In wake of Grand Forks apartment shooting, information about alleged shooter and fatally shot woman remains scant

Salamah Pendleton, 41, and Lola Moore, 61, had lived in an apartment at 2627 S. 17th St. since May 2019, and they both appear to have strong Iowa ties. Beyond that, little is known about Pendleton, who was wounded in a firefight with Grand Forks law enforcement Wednesday, or Moore, who died of fatal gunshot wounds during the shooting.
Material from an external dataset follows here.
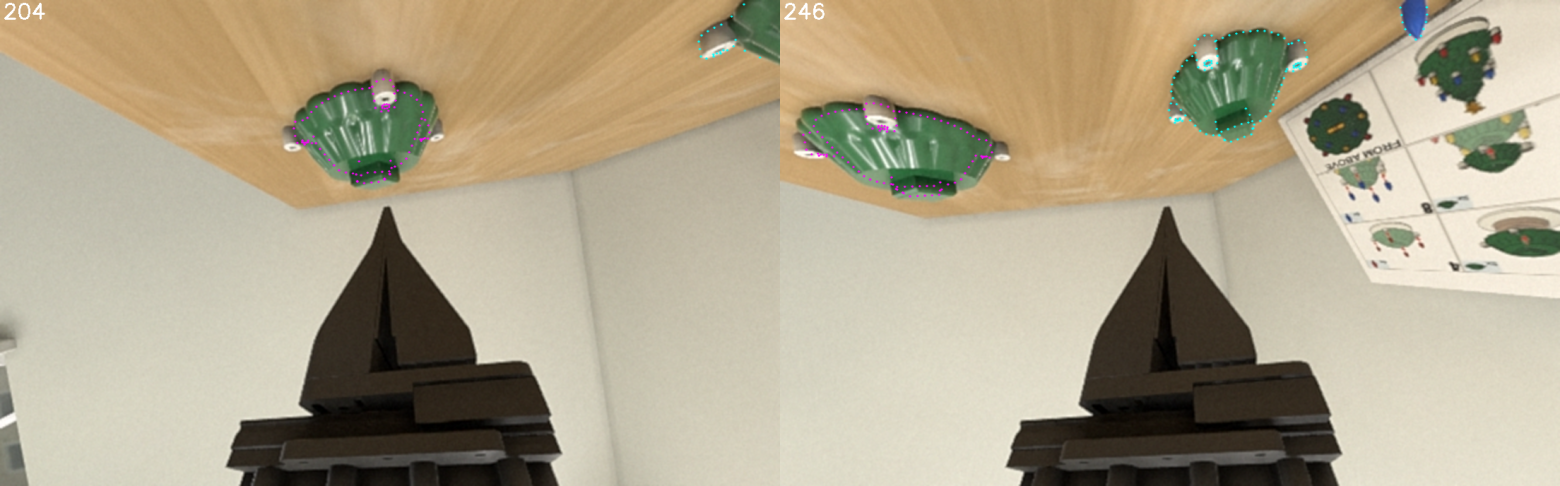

Bystanders gather outside an apartment complex following Wednesday's shooting in the 2600 block of S. 17th St. in Grand Forks. Photo by Eric Hylden/Grand Forks Herald

After a shootout in Grand Forks left two dead and two wounded Wednesday, May 27, there was an outpouring of support and remembrance for Grand Forks Police Officer Cody Holte, who died from his injuries, and Grand Forks Sheriff's Cpl. Ron Nord, who was hospitalized for wounds to his leg and abdomen.

But two days after gunfire erupted at 2627 S. 17th St., information remains scant about the tenants of apartment No. 303.

Grand Forks County Sheriff's Office deputies were sent to the apartment Wednesday to evict the two tenants: Lola Moore, 61, and Salamah Pendleton, 41. Pendleton – who initiated the shooting, according to police accounts – suffered multiple gunshot injuries and was transported to Altru Hospital. Moore suffered fatal gunshot wounds during the course of the shooting and died in the apartment.

Court documents obtained by the Herald show that the landlord initiated eviction proceedings because of unpaid rent and violation of the lease they signed in May 2019. Specifically, the complaint alleges Moore and Pendleton owed $1,500 in unpaid rent for the apartment, rented to them for $650 a month. The complaint also alleges that the defendants engaged in smoking on the premises on two occasions, a violation of community rules, according to the lease agreement.

According to court documents, the landlord – listed in the complaint as HDI, LLC, a Grand Forks-based property management company – delivered a Notice of Intent to Evict to Pendleton and Moore. Such notices give tenants three days to either pay unpaid rent or vacate the premises. If tenants do not vacate or pay the owed rent, it is standard practice for the landlord to initiate legal eviction proceedings. As part of these proceedings, it is also standard practice for county deputies to go to the property, with a judge's order, to remove the tenants from the premises.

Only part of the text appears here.